What would happen if the U.S. government decided to completely “ban” cryptocurrencies?

What if the government decides to “ban” cryptocurrencies?

After Durov was arrested for failing to prevent crimes on Telegram, cryptocurrencies may be his next target.

It may sound far-fetched, but politicians have claimed that cryptocurrencies facilitate crimes such as terrorist financing and money laundering. So what if cryptocurrencies were to be banned?

The government may attempt a 51% attack on Bitcoin because two mining pools control more than 50% of Bitcoin’s mining power.

Mining pools can pool computing power, share costs, and increase reward opportunities. This brings ongoing expenses, lower barriers to entry and shared financial risk.

Chainalysis reported that Iran, Lazarus Group and scammers used mining pools to launder illegal funds by mixing them with legitimate mining rewards. When funds are sent to CEX, they are difficult to detect. Therefore, governments may try to censor these mining pools.

In practice, however, a 51% attack on Bitcoin is nearly impossible due to the large amount of computing power and coordination required. Andreas Antonopoulos (note: author of "Mastering Bitcoin") explained as early as 2014 why nation-states can no longer use Bitcoin.

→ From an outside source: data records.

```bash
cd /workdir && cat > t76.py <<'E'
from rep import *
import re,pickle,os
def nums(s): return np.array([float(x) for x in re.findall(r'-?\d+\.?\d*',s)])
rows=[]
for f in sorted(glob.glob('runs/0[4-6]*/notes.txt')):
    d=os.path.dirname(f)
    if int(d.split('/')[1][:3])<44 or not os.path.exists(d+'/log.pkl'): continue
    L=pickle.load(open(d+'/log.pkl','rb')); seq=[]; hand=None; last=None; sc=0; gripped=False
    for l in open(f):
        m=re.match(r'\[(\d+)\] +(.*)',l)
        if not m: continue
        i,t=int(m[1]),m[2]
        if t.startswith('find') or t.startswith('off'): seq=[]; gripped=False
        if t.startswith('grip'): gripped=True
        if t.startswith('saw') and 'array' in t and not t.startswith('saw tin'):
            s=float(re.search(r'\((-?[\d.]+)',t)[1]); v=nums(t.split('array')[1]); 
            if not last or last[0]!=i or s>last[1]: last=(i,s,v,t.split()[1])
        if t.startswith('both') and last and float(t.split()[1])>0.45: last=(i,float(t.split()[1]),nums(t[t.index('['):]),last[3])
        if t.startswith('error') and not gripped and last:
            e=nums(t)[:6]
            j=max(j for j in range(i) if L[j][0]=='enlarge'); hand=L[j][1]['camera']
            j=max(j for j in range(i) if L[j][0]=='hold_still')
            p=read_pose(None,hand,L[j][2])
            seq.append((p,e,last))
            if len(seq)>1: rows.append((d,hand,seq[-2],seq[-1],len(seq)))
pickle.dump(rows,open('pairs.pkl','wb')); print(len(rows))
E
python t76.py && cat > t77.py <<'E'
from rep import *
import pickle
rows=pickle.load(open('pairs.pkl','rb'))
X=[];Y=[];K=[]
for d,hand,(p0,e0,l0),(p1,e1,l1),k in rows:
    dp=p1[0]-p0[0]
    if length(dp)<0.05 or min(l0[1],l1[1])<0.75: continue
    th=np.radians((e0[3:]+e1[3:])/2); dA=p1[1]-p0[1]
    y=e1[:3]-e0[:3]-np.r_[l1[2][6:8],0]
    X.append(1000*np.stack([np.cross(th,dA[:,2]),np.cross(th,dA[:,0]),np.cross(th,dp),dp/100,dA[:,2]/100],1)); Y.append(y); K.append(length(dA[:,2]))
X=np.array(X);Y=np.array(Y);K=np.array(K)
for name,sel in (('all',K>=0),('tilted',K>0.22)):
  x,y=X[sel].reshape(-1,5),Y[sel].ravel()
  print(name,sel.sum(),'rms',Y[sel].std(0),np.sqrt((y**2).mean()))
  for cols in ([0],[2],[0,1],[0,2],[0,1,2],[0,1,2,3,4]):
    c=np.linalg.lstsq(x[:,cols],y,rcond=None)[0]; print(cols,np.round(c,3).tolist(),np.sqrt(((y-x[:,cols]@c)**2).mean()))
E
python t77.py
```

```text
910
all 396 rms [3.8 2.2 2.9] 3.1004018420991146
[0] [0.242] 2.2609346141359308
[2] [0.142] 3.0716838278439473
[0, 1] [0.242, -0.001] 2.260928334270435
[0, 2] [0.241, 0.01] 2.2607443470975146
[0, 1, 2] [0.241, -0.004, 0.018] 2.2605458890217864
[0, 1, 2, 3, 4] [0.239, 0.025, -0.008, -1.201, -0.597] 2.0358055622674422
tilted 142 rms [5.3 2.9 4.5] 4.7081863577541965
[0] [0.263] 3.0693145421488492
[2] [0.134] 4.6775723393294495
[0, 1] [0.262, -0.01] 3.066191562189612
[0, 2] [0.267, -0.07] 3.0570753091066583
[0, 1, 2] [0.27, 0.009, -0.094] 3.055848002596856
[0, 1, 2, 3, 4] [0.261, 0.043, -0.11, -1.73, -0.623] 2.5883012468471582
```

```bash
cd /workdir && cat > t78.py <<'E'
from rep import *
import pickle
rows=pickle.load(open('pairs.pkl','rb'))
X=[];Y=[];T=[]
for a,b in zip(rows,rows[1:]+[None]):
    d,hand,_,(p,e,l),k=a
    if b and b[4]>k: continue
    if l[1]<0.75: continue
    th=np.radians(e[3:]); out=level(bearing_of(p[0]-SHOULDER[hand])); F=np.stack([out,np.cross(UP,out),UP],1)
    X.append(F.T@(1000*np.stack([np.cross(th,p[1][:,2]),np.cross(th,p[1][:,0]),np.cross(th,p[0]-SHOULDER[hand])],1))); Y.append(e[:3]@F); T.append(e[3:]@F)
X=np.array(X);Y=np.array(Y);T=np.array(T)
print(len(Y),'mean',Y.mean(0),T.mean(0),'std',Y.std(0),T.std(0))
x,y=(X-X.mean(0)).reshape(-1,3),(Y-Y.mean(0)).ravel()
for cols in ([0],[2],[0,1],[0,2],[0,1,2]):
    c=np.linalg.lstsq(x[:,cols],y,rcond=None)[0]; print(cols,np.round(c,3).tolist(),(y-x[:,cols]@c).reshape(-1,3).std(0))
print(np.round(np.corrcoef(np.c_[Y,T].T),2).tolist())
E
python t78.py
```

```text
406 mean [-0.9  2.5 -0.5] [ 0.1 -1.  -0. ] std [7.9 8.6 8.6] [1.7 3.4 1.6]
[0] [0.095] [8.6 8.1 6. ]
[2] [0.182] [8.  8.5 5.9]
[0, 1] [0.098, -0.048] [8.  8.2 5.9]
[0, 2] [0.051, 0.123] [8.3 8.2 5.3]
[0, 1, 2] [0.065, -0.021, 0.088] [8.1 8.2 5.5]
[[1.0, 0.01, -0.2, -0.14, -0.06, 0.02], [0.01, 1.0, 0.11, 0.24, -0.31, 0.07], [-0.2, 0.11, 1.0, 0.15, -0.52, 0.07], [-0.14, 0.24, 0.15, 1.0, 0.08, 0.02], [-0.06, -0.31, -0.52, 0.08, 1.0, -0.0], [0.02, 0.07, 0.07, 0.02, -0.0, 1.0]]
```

A more realistic situation is a crackdown by regulatory authorities. Cryptocurrency privacy is already under attack. For example, Tornado Cash founder, Samourai Wallet CEO and CTO was recently arrested and accused of money laundering by providing “mixing” services.

Many countries, including Japan, South Korea and even the United Arab Emirates, have banned privacy coins like XMR and ZEC. The European Union is also considering such a ban.

In practical terms, this means that these privacy coins will be delisted from CEX, resulting in less token liquidity, lower adoption, and less possibility of redemption into fiat currency.

China strictly bans cryptocurrencies

China is a clear example of banning cryptocurrencies. In 2021, China declared all crypto transactions illegal, banning trading, mining and related financial services. The government also requires online platforms and social media to stop publishing encryption-related information and advertisements.

At its peak in 2019, China accounted for 75% of the global Bitcoin mining business. The crackdown caused the computing power, or hash rate, that protects the Bitcoin network to drop by nearly 50%. However, computing power soon recovered as mining moved to other countries.

Reuters reported how users used small rural commercial banks to buy cryptocurrencies through gray market traders, capping each transaction at $7,000 to evade scrutiny.

The Chinese use OTC trading on OKX and Binance and open accounts in Hong Kong.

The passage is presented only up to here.